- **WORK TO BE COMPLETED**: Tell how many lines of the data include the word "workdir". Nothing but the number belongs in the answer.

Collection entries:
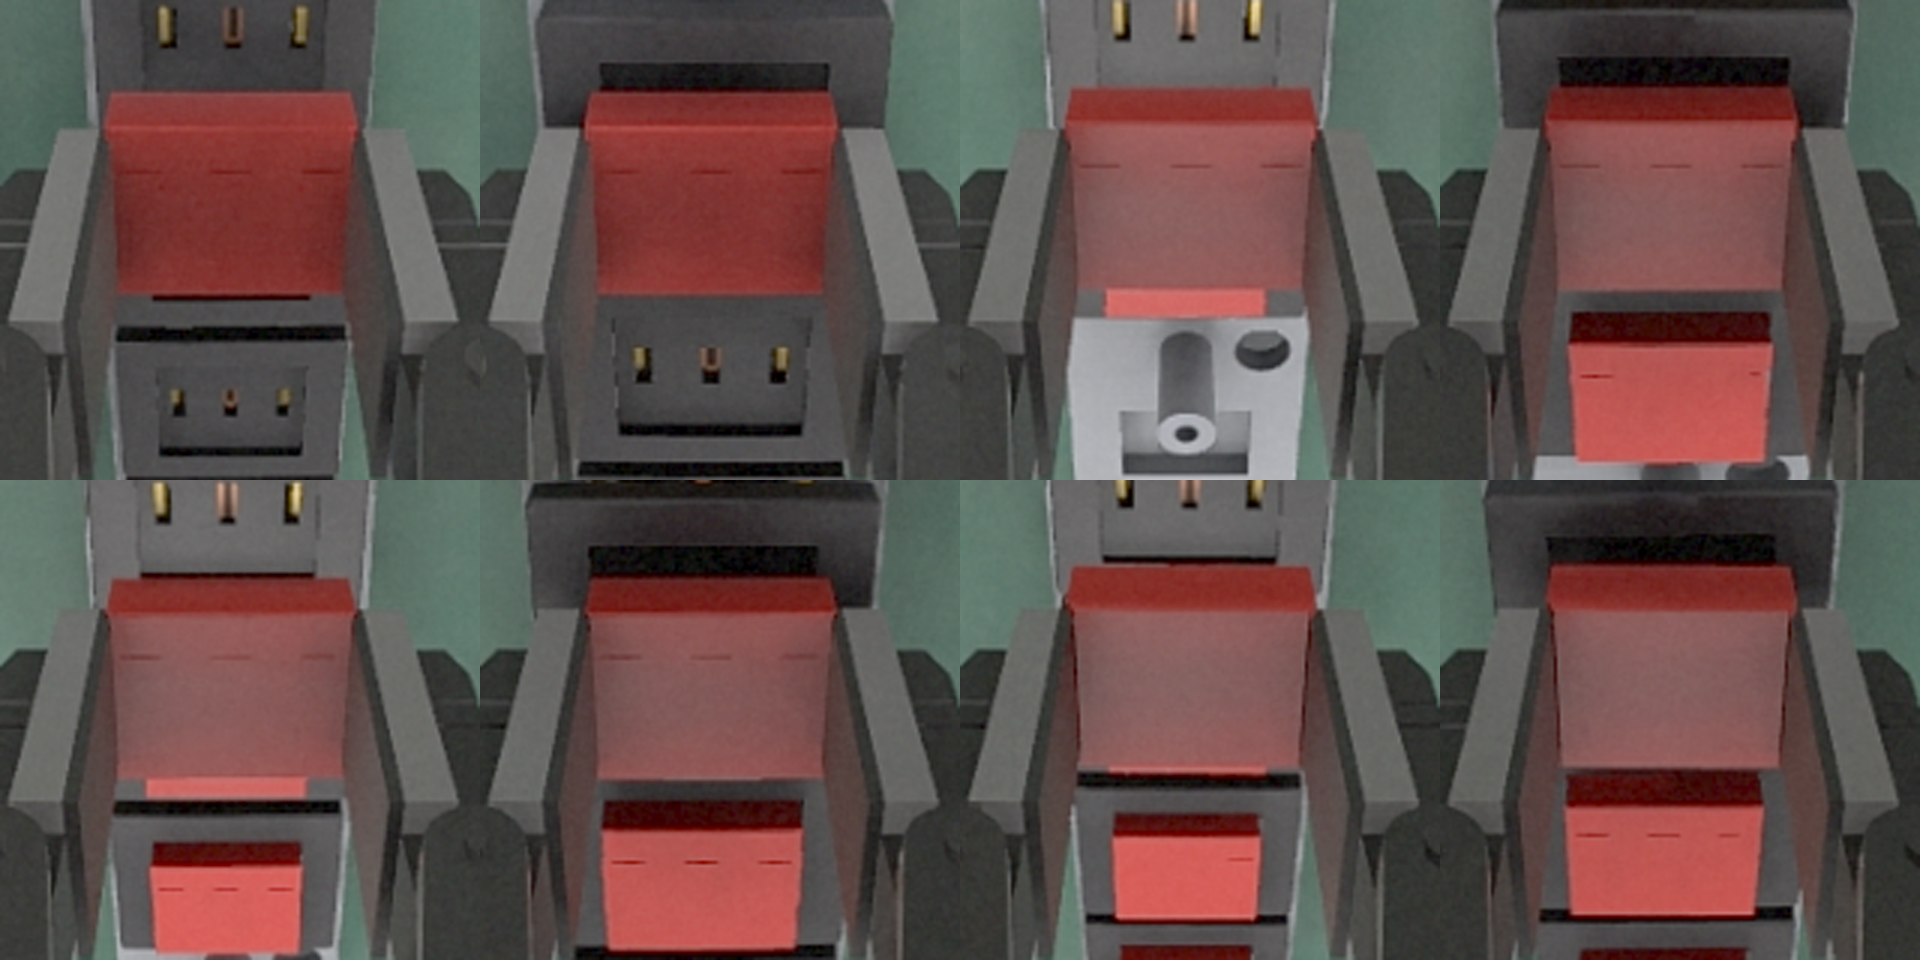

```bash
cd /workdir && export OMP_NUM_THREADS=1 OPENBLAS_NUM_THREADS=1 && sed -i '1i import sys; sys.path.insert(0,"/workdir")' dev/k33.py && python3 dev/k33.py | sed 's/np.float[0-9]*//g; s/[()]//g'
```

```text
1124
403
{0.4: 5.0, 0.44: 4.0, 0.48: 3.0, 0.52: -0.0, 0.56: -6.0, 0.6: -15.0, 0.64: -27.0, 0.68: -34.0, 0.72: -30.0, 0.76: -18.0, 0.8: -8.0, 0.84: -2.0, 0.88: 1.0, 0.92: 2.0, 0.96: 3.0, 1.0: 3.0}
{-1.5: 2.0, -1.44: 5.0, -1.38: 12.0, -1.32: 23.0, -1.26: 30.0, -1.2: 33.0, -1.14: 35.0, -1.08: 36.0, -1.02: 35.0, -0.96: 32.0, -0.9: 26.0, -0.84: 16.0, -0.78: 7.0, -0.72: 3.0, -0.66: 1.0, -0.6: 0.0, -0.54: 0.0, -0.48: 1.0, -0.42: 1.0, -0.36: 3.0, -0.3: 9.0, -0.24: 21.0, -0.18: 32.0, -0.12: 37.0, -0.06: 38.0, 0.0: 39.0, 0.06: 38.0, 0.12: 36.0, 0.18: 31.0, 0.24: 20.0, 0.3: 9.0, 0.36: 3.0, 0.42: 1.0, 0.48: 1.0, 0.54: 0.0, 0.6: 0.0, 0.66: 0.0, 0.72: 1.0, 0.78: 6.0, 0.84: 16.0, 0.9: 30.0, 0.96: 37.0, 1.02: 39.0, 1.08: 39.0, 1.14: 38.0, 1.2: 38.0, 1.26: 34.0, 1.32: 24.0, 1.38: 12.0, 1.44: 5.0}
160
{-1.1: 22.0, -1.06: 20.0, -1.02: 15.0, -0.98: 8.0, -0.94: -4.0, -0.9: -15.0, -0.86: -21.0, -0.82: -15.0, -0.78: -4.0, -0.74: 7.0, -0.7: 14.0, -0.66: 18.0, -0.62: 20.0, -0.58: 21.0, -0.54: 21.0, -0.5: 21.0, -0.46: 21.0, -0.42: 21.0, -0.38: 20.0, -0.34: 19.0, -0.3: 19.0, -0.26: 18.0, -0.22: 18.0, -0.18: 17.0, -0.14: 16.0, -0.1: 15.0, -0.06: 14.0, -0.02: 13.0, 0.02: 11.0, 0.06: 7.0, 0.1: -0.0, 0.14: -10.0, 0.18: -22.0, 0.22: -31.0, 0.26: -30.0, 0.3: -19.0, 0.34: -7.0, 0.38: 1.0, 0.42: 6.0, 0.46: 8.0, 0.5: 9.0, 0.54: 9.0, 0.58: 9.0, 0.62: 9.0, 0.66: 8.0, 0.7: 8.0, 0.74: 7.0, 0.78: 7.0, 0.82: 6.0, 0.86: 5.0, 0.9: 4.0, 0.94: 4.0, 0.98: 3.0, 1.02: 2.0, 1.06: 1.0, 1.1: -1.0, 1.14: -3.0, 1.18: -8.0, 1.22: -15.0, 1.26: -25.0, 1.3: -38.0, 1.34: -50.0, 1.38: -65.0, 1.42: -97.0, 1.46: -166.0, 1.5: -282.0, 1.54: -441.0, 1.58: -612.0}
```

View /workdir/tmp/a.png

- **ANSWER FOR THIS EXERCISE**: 2